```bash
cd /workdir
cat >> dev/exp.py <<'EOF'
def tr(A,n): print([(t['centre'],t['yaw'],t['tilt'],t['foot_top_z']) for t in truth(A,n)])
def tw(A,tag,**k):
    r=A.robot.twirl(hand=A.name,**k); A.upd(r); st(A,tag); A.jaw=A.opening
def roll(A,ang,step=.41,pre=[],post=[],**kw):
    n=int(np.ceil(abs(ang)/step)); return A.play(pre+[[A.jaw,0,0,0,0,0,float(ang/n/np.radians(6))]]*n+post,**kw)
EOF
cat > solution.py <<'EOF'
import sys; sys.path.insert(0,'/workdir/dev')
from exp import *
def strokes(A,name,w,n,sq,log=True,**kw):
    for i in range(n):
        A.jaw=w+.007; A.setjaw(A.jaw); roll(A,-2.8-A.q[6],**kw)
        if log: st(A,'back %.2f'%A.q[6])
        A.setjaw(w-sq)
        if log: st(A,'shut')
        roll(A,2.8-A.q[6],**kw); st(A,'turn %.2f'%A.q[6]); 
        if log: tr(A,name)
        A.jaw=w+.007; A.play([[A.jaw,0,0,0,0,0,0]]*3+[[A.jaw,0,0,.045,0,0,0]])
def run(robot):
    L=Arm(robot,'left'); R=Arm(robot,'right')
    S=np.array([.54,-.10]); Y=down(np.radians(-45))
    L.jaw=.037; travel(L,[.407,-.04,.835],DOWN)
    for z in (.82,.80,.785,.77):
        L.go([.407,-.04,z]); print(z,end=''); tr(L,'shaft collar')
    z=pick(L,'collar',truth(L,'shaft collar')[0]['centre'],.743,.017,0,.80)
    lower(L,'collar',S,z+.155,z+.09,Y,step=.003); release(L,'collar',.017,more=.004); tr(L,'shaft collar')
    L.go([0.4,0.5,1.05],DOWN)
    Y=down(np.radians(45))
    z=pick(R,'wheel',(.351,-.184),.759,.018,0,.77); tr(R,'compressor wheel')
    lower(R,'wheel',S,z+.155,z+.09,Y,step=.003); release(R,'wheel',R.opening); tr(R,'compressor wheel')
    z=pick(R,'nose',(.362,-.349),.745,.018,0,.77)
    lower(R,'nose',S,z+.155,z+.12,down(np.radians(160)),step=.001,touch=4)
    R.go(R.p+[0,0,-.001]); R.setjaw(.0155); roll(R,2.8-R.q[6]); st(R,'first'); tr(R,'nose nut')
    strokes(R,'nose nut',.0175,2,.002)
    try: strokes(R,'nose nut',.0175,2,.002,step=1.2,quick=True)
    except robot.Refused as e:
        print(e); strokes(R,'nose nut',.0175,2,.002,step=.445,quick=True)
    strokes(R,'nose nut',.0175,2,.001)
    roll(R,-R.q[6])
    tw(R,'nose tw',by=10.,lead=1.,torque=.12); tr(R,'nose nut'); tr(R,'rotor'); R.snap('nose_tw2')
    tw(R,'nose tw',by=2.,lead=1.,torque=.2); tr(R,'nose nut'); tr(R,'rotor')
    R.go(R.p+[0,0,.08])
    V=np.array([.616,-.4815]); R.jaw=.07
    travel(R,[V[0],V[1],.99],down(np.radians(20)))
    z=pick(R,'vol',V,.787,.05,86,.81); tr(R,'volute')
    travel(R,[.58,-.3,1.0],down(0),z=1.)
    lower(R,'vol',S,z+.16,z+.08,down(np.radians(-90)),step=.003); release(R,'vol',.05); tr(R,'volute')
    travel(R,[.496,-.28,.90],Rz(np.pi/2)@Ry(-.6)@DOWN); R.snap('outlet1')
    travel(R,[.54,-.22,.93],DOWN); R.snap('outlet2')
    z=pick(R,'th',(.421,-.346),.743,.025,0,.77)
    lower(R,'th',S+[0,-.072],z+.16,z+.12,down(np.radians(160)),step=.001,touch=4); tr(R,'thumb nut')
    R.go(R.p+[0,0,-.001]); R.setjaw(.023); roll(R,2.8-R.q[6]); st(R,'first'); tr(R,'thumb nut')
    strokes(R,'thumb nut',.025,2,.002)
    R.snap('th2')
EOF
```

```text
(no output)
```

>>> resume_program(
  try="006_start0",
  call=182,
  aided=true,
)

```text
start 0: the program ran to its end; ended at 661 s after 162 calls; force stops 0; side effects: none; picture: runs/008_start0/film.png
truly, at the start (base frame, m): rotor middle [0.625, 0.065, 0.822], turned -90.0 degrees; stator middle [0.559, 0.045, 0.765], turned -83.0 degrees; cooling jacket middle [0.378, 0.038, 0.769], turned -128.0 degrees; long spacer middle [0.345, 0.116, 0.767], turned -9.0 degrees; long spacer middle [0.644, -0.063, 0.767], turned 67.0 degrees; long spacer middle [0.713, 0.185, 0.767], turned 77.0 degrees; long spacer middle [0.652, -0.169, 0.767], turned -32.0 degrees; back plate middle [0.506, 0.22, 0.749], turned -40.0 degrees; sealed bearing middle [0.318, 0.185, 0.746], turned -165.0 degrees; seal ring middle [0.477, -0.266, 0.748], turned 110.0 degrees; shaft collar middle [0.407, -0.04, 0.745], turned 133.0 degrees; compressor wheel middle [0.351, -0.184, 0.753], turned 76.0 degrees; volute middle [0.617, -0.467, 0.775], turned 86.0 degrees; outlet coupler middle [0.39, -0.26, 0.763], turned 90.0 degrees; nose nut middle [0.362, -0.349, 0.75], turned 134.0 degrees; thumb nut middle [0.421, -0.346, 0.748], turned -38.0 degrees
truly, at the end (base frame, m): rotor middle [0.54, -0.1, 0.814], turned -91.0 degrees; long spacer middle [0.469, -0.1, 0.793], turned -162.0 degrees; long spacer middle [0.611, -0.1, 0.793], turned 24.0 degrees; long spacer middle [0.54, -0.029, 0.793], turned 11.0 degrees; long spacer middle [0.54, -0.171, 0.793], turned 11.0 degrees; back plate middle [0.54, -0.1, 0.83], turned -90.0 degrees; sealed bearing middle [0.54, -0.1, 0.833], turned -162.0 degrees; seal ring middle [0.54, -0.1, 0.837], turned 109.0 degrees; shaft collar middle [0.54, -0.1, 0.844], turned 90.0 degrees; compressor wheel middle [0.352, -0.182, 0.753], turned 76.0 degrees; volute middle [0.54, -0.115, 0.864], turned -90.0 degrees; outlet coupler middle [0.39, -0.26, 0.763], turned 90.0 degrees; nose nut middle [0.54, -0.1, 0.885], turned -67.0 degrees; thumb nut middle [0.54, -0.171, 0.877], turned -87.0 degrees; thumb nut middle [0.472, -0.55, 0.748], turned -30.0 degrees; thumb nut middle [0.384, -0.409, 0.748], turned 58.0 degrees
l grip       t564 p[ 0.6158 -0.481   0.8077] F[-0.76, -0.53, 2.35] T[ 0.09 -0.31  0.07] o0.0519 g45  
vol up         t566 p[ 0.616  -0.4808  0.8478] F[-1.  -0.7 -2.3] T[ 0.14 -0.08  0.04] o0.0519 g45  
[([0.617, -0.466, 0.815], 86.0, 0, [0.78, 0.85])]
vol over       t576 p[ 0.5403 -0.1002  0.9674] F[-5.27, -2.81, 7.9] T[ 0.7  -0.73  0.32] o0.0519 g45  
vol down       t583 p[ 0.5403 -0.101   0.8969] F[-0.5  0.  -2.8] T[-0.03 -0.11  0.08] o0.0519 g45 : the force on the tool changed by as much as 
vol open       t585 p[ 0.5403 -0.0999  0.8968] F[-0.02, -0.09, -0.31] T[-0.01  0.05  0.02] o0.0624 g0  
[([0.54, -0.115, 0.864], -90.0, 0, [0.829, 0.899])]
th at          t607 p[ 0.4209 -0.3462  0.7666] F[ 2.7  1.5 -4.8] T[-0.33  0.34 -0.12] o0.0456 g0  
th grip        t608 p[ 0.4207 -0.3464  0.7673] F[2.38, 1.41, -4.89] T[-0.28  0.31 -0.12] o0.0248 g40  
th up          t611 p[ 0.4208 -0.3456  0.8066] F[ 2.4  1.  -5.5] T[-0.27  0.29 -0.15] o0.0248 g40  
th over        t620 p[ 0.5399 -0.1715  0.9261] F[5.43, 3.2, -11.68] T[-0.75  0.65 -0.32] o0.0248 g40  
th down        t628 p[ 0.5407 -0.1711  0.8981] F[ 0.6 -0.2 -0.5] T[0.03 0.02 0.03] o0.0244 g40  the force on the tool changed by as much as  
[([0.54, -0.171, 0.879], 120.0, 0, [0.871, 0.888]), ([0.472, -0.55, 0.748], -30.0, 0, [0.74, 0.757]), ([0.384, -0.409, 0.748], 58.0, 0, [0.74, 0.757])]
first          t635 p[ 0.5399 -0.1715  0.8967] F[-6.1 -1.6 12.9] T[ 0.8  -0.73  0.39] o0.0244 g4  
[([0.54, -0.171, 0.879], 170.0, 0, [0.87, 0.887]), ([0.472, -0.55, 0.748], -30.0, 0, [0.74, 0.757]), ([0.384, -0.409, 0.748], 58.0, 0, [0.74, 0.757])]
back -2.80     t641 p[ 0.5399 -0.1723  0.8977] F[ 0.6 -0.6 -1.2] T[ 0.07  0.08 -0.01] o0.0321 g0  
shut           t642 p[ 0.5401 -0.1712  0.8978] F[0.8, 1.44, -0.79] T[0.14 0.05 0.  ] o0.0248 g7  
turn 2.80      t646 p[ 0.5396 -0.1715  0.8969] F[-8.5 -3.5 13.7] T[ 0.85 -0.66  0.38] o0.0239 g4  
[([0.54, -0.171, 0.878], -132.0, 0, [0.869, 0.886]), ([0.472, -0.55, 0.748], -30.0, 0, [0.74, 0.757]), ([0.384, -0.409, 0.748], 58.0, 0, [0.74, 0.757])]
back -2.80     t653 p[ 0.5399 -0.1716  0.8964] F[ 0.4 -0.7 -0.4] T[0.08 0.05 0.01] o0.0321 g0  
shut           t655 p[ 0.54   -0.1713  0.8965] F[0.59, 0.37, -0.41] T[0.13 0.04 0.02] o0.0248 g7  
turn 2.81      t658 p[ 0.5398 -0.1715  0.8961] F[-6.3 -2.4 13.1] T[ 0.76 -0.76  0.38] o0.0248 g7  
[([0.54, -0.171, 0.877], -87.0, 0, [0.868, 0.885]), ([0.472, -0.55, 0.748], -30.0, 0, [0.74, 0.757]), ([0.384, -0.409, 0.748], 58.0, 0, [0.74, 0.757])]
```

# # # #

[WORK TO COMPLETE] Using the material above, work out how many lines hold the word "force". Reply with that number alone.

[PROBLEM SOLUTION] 3